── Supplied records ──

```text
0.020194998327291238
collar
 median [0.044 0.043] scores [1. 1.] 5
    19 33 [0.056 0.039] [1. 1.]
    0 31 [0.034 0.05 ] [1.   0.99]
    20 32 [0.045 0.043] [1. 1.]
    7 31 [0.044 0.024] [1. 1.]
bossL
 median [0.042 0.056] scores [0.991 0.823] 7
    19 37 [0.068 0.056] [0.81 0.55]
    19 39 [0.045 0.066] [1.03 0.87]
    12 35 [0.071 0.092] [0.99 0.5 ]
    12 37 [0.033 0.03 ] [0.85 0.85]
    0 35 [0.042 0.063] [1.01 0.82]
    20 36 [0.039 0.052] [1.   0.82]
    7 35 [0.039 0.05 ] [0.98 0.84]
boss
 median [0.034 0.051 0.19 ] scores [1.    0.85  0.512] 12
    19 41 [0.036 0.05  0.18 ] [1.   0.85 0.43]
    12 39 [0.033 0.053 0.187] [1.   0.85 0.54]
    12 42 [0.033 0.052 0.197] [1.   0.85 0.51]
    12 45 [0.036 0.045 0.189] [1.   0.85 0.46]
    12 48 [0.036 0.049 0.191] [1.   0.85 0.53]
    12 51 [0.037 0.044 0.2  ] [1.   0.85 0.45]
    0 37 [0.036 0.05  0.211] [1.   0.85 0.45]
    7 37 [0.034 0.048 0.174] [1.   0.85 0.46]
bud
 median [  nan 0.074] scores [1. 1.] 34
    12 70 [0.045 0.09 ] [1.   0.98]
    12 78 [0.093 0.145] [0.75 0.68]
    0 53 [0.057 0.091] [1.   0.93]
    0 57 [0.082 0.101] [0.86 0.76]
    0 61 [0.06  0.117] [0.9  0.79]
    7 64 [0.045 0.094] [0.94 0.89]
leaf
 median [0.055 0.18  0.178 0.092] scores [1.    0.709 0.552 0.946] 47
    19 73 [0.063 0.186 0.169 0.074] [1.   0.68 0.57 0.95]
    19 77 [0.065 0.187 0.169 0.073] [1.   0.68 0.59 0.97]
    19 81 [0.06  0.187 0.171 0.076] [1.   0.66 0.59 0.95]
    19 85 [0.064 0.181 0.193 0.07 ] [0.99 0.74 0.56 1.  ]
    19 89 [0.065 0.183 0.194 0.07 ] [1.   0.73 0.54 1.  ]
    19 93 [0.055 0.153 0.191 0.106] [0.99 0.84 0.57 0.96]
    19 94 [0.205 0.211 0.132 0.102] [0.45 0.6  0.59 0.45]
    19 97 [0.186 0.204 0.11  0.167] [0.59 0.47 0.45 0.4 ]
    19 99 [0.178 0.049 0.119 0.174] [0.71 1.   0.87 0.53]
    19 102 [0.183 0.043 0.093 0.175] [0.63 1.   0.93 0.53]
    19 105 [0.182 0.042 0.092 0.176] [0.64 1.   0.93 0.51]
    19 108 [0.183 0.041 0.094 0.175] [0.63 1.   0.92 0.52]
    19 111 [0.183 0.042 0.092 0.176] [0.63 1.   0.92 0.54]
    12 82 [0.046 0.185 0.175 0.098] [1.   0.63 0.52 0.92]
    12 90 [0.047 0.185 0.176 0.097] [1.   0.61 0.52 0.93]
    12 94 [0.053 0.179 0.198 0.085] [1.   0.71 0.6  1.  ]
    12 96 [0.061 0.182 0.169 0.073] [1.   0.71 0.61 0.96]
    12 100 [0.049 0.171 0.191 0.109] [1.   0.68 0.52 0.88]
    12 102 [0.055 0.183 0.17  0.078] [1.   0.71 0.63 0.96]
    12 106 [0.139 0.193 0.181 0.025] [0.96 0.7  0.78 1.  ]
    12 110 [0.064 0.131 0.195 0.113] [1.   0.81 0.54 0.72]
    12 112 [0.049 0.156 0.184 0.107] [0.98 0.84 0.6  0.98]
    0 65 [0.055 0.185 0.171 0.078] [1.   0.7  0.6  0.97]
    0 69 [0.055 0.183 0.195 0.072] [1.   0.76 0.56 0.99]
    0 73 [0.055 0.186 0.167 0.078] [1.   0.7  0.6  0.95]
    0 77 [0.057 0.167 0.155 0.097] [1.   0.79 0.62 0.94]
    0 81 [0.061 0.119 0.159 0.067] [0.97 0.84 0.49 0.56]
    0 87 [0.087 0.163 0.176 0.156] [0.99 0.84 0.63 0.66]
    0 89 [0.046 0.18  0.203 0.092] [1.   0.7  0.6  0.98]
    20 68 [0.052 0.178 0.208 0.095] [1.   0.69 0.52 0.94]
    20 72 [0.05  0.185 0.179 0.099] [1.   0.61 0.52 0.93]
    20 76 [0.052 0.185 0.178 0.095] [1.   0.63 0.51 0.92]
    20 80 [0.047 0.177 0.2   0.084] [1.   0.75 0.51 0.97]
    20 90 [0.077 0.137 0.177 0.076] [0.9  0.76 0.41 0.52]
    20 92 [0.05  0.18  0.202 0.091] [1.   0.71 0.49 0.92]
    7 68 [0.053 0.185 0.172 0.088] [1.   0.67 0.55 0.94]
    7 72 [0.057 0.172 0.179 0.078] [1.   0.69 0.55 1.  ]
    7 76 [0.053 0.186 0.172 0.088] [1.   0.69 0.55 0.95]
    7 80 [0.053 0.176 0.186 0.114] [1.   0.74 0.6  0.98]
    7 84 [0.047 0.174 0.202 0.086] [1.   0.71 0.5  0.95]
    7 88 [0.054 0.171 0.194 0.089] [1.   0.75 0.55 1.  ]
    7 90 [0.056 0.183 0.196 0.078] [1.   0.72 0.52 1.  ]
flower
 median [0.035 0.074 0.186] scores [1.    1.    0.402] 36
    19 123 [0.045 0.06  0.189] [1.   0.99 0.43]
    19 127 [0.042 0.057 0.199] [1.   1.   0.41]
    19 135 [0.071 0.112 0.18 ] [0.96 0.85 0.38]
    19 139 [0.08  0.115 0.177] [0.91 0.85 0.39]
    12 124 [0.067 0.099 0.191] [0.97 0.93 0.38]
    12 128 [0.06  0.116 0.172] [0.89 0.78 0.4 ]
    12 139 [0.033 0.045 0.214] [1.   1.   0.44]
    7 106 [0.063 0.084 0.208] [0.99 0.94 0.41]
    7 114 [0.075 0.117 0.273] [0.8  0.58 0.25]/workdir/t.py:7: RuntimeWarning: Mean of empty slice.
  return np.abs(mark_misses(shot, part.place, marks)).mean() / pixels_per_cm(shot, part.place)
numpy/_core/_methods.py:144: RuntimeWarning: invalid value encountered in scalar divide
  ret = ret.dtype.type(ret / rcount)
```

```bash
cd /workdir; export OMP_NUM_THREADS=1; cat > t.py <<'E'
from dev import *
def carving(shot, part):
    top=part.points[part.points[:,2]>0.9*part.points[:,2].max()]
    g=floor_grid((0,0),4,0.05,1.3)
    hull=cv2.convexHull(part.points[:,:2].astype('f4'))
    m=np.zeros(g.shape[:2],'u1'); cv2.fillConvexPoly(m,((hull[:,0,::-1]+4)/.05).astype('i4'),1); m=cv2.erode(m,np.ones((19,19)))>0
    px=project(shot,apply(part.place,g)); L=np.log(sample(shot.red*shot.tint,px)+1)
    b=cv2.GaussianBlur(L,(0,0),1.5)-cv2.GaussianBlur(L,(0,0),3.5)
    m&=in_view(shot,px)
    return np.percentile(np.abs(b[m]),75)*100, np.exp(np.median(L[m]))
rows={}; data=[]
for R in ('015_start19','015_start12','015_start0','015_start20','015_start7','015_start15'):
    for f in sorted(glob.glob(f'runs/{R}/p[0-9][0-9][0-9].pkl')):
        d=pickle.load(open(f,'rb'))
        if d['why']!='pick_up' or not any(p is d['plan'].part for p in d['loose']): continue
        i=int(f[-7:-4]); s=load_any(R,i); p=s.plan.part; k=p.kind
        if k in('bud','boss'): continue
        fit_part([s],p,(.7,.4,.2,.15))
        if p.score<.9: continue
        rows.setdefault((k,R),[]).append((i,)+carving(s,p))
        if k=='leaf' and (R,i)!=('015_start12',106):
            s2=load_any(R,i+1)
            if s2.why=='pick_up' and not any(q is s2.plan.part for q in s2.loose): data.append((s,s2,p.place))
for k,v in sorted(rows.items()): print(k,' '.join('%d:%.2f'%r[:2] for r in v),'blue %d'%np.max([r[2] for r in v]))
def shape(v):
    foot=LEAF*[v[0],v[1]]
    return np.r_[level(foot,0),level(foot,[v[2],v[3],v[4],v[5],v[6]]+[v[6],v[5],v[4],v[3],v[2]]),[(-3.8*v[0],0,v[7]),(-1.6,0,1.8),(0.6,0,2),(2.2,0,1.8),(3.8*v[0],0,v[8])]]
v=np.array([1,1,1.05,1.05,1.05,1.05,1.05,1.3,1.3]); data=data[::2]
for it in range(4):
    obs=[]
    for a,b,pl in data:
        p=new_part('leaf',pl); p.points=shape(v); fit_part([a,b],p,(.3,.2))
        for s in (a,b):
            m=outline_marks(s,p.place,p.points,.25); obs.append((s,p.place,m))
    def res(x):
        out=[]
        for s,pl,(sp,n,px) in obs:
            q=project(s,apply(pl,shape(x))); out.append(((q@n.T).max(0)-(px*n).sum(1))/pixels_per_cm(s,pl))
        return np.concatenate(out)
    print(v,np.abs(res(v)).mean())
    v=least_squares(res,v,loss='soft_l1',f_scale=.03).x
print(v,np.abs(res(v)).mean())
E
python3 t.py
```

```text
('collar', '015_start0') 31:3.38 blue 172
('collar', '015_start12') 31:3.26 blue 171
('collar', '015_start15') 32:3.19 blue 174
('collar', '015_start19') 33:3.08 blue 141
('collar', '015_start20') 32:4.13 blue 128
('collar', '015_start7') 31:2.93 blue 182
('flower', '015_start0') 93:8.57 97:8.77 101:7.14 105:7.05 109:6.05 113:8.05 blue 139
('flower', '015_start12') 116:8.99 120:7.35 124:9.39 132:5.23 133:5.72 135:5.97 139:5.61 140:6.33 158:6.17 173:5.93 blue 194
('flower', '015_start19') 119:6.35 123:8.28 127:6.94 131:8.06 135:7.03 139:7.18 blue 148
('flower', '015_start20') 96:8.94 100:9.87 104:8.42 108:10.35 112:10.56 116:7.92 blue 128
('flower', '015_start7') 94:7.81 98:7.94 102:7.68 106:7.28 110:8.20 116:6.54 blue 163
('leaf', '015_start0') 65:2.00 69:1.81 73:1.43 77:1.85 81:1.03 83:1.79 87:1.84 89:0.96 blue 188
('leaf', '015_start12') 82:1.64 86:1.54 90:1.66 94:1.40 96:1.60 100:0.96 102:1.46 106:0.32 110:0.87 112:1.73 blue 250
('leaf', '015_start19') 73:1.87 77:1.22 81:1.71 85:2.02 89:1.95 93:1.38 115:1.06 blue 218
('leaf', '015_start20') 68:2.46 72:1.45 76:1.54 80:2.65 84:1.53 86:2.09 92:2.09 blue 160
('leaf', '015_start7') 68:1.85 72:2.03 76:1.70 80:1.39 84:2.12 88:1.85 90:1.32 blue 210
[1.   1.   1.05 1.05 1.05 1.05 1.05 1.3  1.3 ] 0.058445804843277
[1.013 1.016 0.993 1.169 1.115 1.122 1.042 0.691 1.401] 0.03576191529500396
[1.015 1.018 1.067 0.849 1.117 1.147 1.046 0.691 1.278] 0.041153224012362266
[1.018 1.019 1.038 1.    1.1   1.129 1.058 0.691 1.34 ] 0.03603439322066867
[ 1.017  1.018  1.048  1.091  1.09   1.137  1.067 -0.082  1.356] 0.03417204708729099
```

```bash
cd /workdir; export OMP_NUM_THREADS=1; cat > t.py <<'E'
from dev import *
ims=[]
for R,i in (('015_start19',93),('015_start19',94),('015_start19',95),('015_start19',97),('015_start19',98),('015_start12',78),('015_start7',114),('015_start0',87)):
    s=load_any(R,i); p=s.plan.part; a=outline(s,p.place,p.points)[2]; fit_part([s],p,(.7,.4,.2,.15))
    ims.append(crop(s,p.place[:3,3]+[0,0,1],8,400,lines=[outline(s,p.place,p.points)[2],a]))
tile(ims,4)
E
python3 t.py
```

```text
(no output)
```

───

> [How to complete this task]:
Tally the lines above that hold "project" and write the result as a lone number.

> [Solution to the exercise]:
2